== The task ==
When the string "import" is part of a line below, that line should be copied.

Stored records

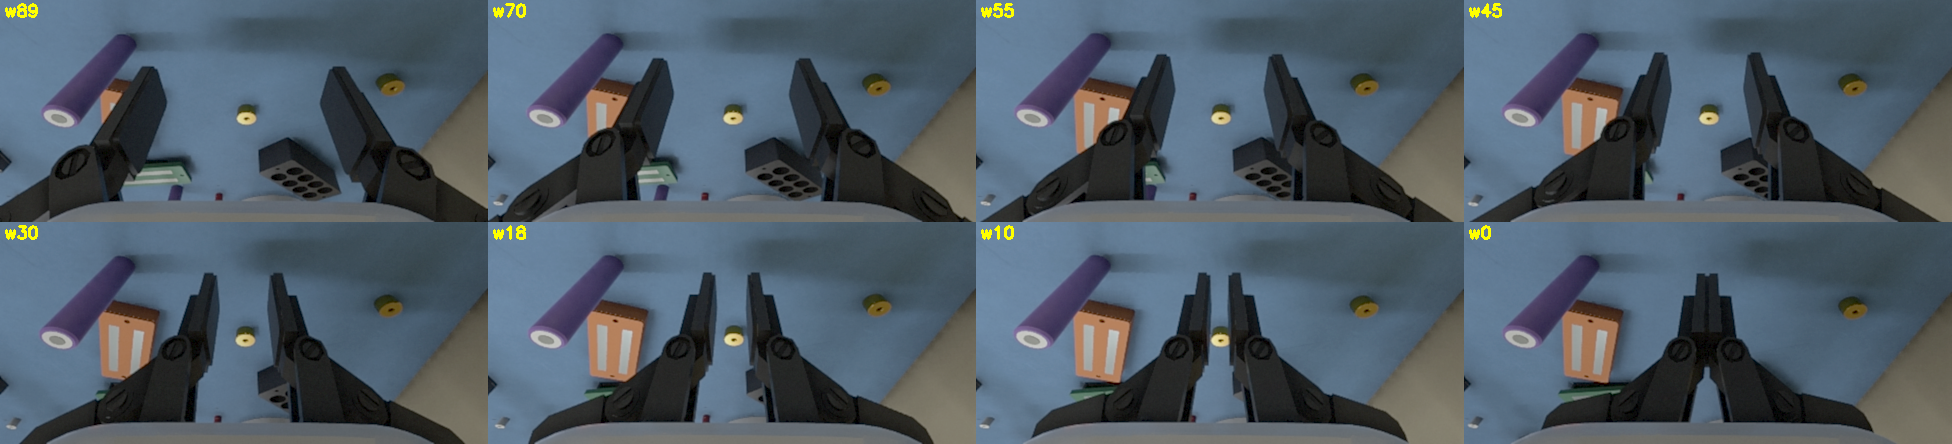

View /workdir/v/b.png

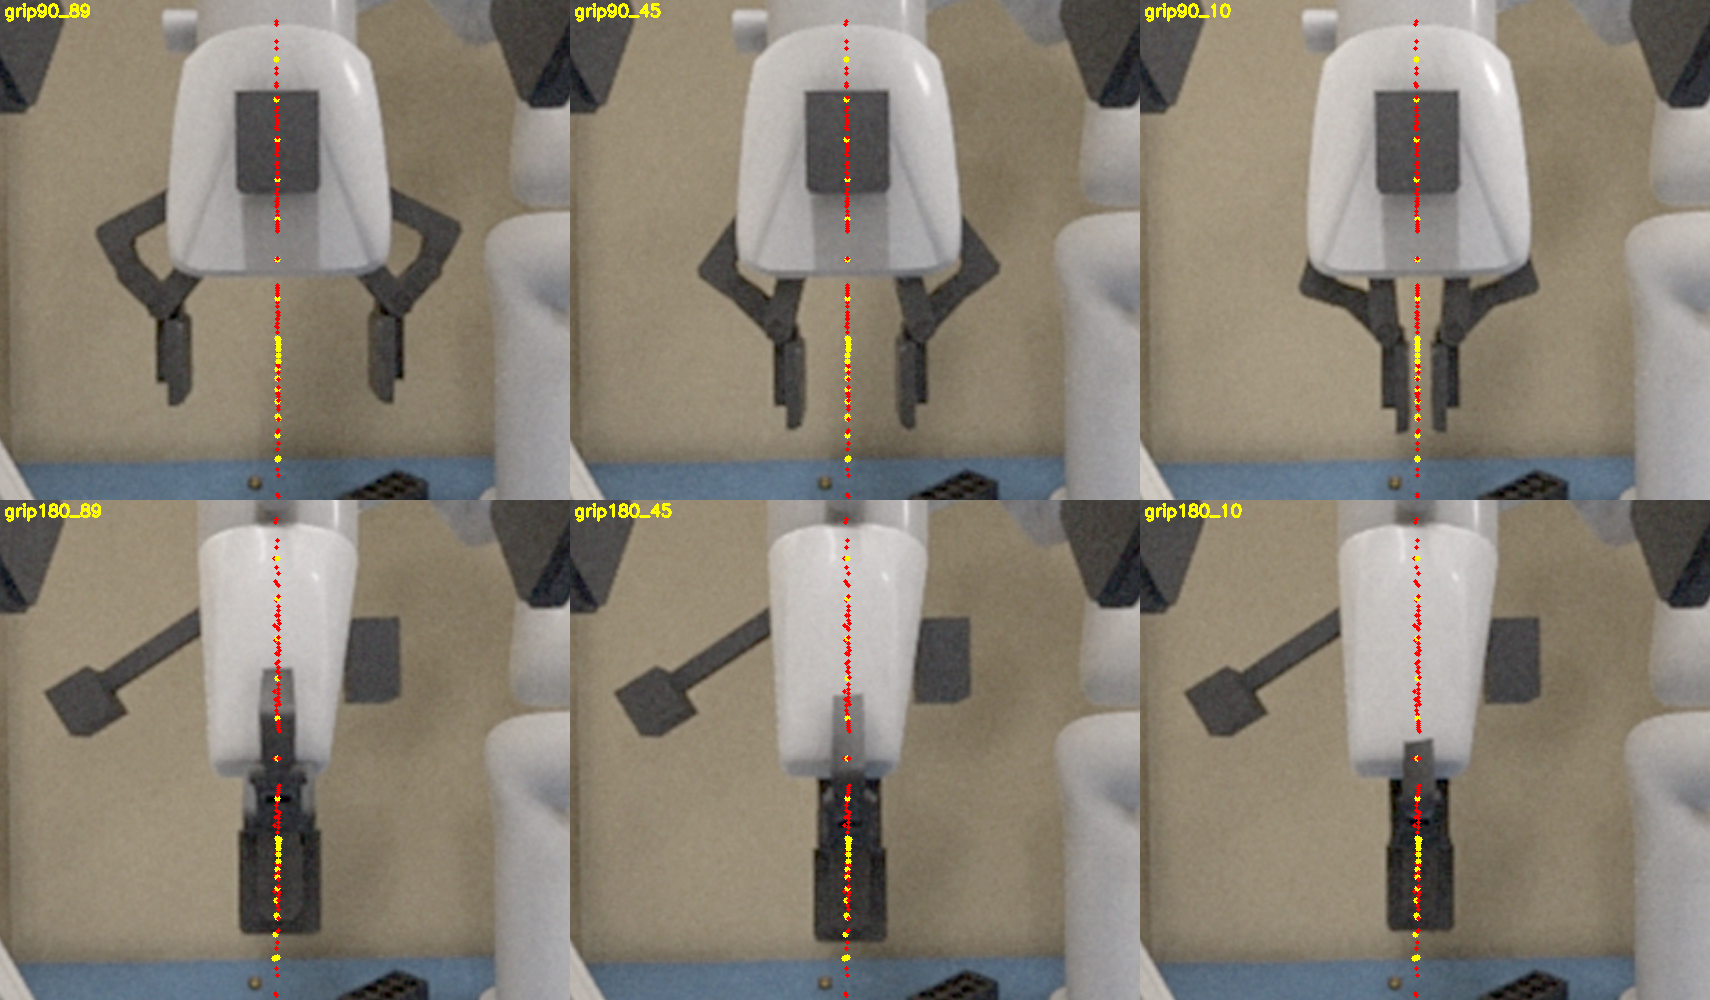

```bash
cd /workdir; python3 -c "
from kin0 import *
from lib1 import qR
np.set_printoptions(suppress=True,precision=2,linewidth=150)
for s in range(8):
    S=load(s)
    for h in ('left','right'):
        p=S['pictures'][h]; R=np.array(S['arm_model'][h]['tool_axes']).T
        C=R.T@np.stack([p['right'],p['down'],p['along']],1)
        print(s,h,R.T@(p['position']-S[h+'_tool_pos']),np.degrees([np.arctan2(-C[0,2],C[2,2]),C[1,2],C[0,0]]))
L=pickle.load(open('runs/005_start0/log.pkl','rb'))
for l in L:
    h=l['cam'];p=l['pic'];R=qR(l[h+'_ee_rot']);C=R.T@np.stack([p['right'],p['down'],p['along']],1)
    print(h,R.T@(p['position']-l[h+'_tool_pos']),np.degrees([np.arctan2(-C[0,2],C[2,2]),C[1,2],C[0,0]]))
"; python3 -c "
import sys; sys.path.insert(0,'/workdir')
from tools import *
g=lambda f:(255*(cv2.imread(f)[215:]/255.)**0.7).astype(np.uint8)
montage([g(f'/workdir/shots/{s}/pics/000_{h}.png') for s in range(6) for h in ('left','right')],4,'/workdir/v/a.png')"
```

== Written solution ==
from kin0 import *
from lib1 import qR
import sys; sys.path.insert(0,'/workdir')
from tools import *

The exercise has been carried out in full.